Rheumatic fever is a delayed immune response that can occur after infections with certain group A streptococcal bacteria. It causes damage to certain organs, particularly the heart.
What is going on in the body?
Strep throat and scarlet fever are two types of infections that precede rheumatic fever. If a person is not treated effectively with antibiotics for these infections, he or she may have an immune response. The effects of this response can be seen in the heart, joints, brain, and skin.
The most serious effect of rheumatic fever is a heart valve defect known as mitral stenosis. Rheumatic fever was more common before antibiotics were available to treat infections.
What are the causes and risks of the disease?
Rheumatic fever is an immune response to an infection with group A streptococcus. The same bacteria cause strep throat and scarlet fever. While streptococcal skin infections are relatively common, they have not been linked to rheumatic fever.
Rheumatic fever is most prevalent in school-age children who are 5 to 15 years old. It is seen most often in the cold winter months when strep throat is also most common. Rheumatic fever may also occur in adults. It is seen with equal frequency in men and women. However, women with rheumatic fever are more likely to develop Sydenham chorea and mitral stenosis.
What can be done to prevent the disease?
Effective treatment of strep infections
with antibiotics significantly lowers a person's risk of developing rheumatic fever. Individuals with these infections should take their full course of antibiotics, even after symptoms are gone.
How is the disease diagnosed?
Diagnosis of rheumatic fever starts with a medical history and physical examination. The healthcare professional may also order diagnostic tests. These may include the following:
- a throat culture
- an antibody titer
- an echocardiogram, or ultrasound of the heart
- a chest X-ray
The American Heart Association has issued guidelines for the diagnosis of rheumatic fever. Known as the Jones criteria, these guidelines include lab test findings as well as signs and symptoms of the disease.
Long Term Effects
What are the long-term effects of the disease?

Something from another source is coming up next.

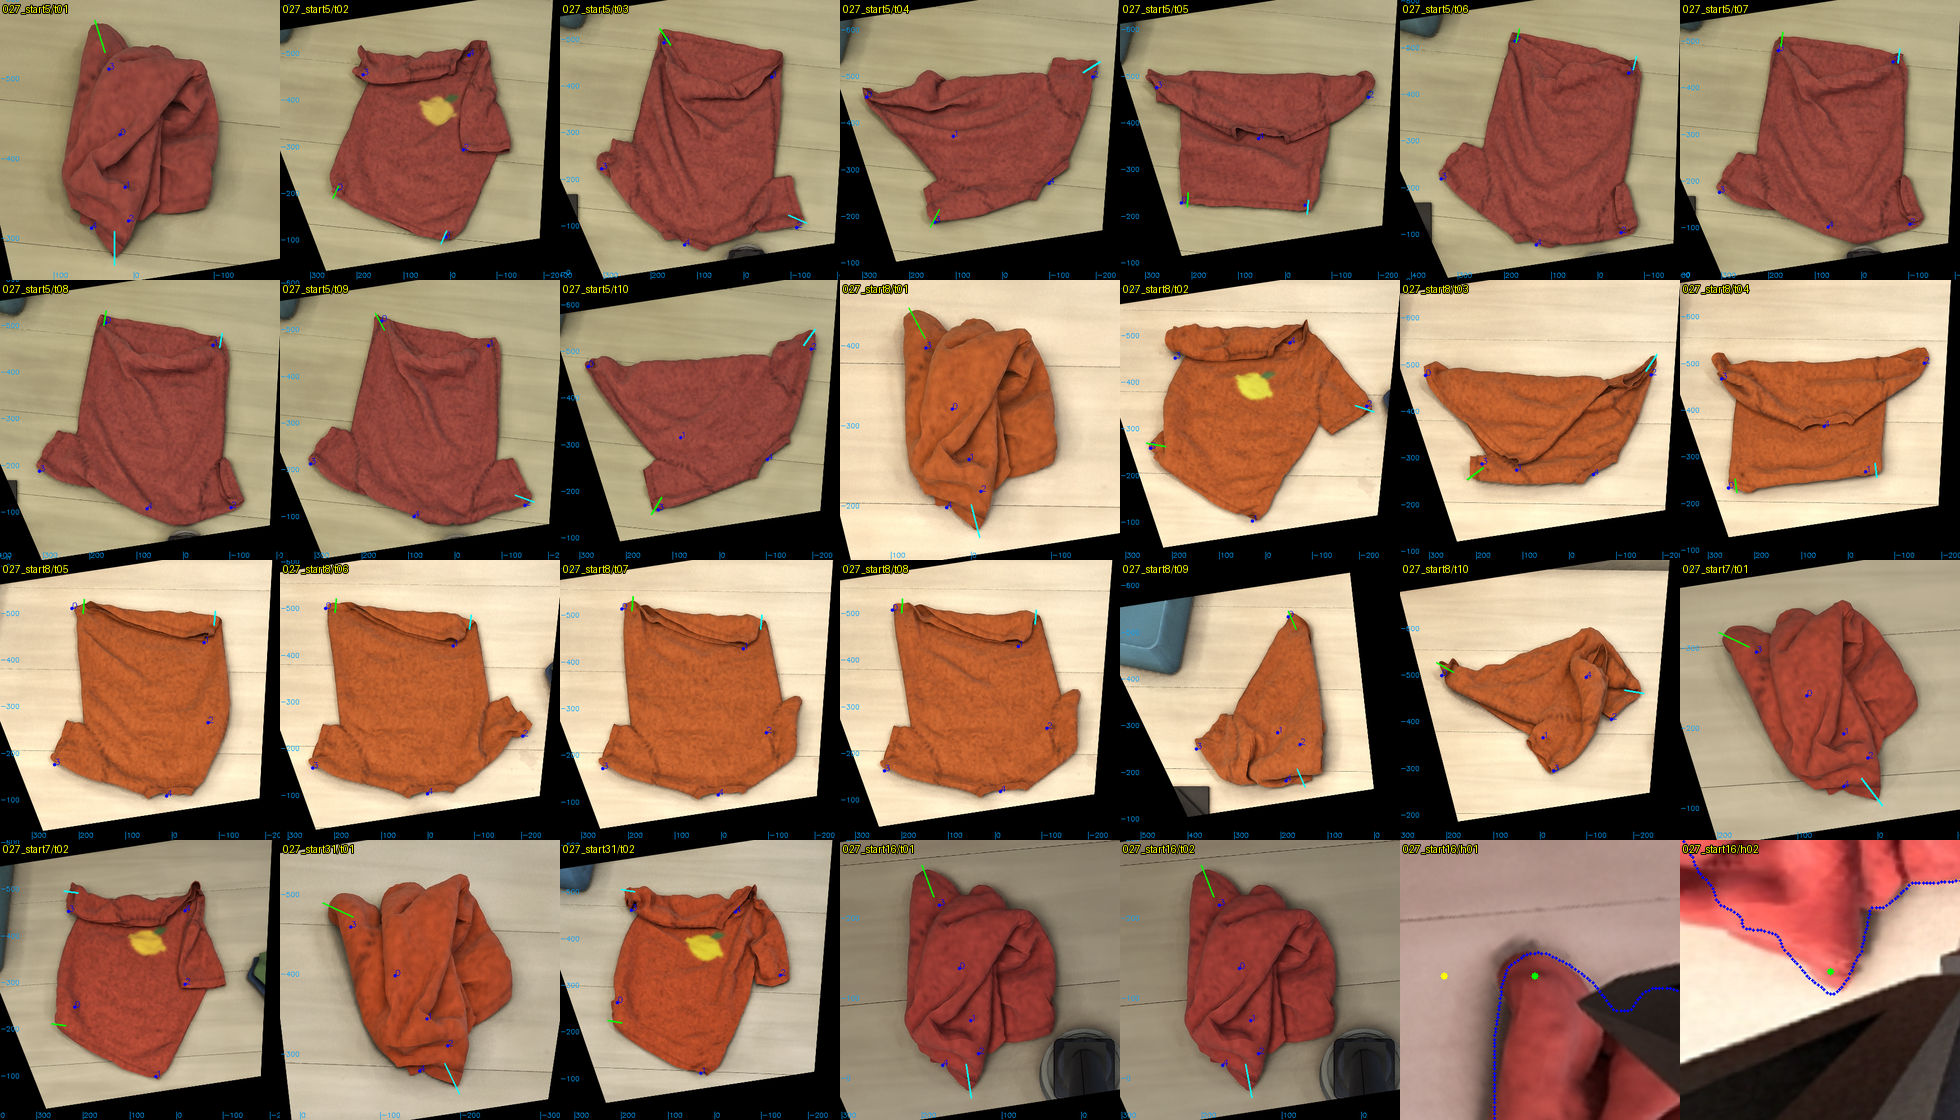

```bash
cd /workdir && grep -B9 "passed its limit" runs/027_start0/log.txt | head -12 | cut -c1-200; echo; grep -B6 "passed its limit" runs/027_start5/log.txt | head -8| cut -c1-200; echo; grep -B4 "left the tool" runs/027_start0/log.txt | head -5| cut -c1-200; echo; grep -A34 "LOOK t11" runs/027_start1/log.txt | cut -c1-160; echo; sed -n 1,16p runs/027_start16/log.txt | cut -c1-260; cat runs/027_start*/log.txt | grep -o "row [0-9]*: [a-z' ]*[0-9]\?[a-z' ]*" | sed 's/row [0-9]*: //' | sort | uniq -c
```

In 75% of people with rheumatic fever, the acute attack lasts only 6 weeks. Ninety percent of the cases of rheumatic fever resolve in 12 weeks or less, and more than 95% in six months or less.
The many possible complications of rheumatic fever include:
anemia, which is a low red blood cell count
arrhythmias, which are abnormal heart rhythms
bacterial pericarditis, an inflammation of the sac surrounding the heart
congestive heart failure, a condition in which the weakened heart is unable to pump blood effectively throughout the body
endocarditis, which is an inflammation of the lining of the heart
heart valve damage, including mitral stenosis and mitral valve prolapse
proteinuria, a condition in which protein is lost in the urine
Sydenham chorea, a nervous system disorder that causes involuntary, writhing movements
What are the risks to others?
Rheumatic fever itself is not contagious and poses no risk to others. However, the streptococcal infection can be highly contagious.
What are the treatments for the disease?
A person with strep throat will be given antibiotics such as penicillin and erythromycin. Nonsteroidal anti-inflammatory drugs (NSAIDs) such as aspirin and ibuprofen, may be used as needed for pain and fever. However, aspirin should not be used by children because of the risk for developing a serious neurologic condition called Reye syndrome.
A person who has rheumatic fever will be given antibiotics as well as NSAIDs. Corticosteroids, such as prednisone, may be used to modify the immune response. Bed rest is recommended for a person who has rheumatic fever. Some healthcare professionals prescribe digoxin (i.e., Lanoxin), a medicine that strengthens the contractions of the heart.
After the initial treatment, a slow increase in physical activity is allowed. Any complications are treated on a case-by-case basis.
What are the side effects of the treatments?
Antibiotics and pain medicines
may cause stomach upset, rash, and allergic reactions. Corticosteroids can increase the person's risk of infection.
What happens after treatment for the disease?
A person who has had rheumatic fever may need lifelong treatment with antibiotics to prevent further attacks. He or she may also be advised to take preventive antibiotics before surgery or dental procedures.
How is the disease monitored?
The healthcare professional will monitor a person for the complications of rheumatic fever, sometimes with repeated echocardiograms and other tests. Any new or worsening symptoms should be reported to the professional.